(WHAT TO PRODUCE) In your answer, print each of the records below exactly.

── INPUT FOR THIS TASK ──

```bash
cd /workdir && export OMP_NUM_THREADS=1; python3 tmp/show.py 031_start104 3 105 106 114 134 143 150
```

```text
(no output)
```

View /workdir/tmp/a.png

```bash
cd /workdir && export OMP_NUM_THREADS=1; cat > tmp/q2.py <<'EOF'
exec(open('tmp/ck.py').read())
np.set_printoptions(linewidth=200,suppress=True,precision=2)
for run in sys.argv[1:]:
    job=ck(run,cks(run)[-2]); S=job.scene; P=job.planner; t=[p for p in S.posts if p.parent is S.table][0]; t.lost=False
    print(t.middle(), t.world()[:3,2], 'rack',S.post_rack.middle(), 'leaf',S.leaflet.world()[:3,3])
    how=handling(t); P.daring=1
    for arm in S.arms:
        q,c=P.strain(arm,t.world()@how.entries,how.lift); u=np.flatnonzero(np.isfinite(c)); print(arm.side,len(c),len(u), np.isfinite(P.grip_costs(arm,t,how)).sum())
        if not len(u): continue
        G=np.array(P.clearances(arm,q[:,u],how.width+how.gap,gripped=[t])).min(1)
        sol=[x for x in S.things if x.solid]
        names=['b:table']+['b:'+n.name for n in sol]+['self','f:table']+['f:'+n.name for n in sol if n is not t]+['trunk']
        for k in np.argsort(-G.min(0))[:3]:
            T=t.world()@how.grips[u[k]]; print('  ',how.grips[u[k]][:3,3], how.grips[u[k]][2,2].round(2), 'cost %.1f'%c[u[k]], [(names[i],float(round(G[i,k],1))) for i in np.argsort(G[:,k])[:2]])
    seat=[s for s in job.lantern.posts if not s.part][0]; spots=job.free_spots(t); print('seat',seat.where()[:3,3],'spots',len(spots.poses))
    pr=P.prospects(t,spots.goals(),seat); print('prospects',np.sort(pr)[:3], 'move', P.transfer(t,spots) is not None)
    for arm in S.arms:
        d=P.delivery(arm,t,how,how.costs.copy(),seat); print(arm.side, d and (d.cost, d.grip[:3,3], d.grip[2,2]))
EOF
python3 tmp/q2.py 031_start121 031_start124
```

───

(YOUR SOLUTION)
```bash
cd /workdir && export OMP_NUM_THREADS=1; python3 tmp/show.py 031_start104 3 105 106 114 134 143 150
```

```text
(no output)
```

View /workdir/tmp/a.png

```bash
cd /workdir && export OMP_NUM_THREADS=1; cat > tmp/q2.py <<'EOF'
exec(open('tmp/ck.py').read())
np.set_printoptions(linewidth=200,suppress=True,precision=2)
for run in sys.argv[1:]:
    job=ck(run,cks(run)[-2]); S=job.scene; P=job.planner; t=[p for p in S.posts if p.parent is S.table][0]; t.lost=False
    print(t.middle(), t.world()[:3,2], 'rack',S.post_rack.middle(), 'leaf',S.leaflet.world()[:3,3])
    how=handling(t); P.daring=1
    for arm in S.arms:
        q,c=P.strain(arm,t.world()@how.entries,how.lift); u=np.flatnonzero(np.isfinite(c)); print(arm.side,len(c),len(u), np.isfinite(P.grip_costs(arm,t,how)).sum())
        if not len(u): continue
        G=np.array(P.clearances(arm,q[:,u],how.width+how.gap,gripped=[t])).min(1)
        sol=[x for x in S.things if x.solid]
        names=['b:table']+['b:'+n.name for n in sol]+['self','f:table']+['f:'+n.name for n in sol if n is not t]+['trunk']
        for k in np.argsort(-G.min(0))[:3]:
            T=t.world()@how.grips[u[k]]; print('  ',how.grips[u[k]][:3,3], how.grips[u[k]][2,2].round(2), 'cost %.1f'%c[u[k]], [(names[i],float(round(G[i,k],1))) for i in np.argsort(G[:,k])[:2]])
    seat=[s for s in job.lantern.posts if not s.part][0]; spots=job.free_spots(t); print('seat',seat.where()[:3,3],'spots',len(spots.poses))
    pr=P.prospects(t,spots.goals(),seat); print('prospects',np.sort(pr)[:3], 'move', P.transfer(t,spots) is not None)
    for arm in S.arms:
        d=P.delivery(arm,t,how,how.costs.copy(),seat); print(arm.side, d and (d.cost, d.grip[:3,3], d.grip[2,2]))
EOF
python3 tmp/q2.py 031_start121 031_start124
```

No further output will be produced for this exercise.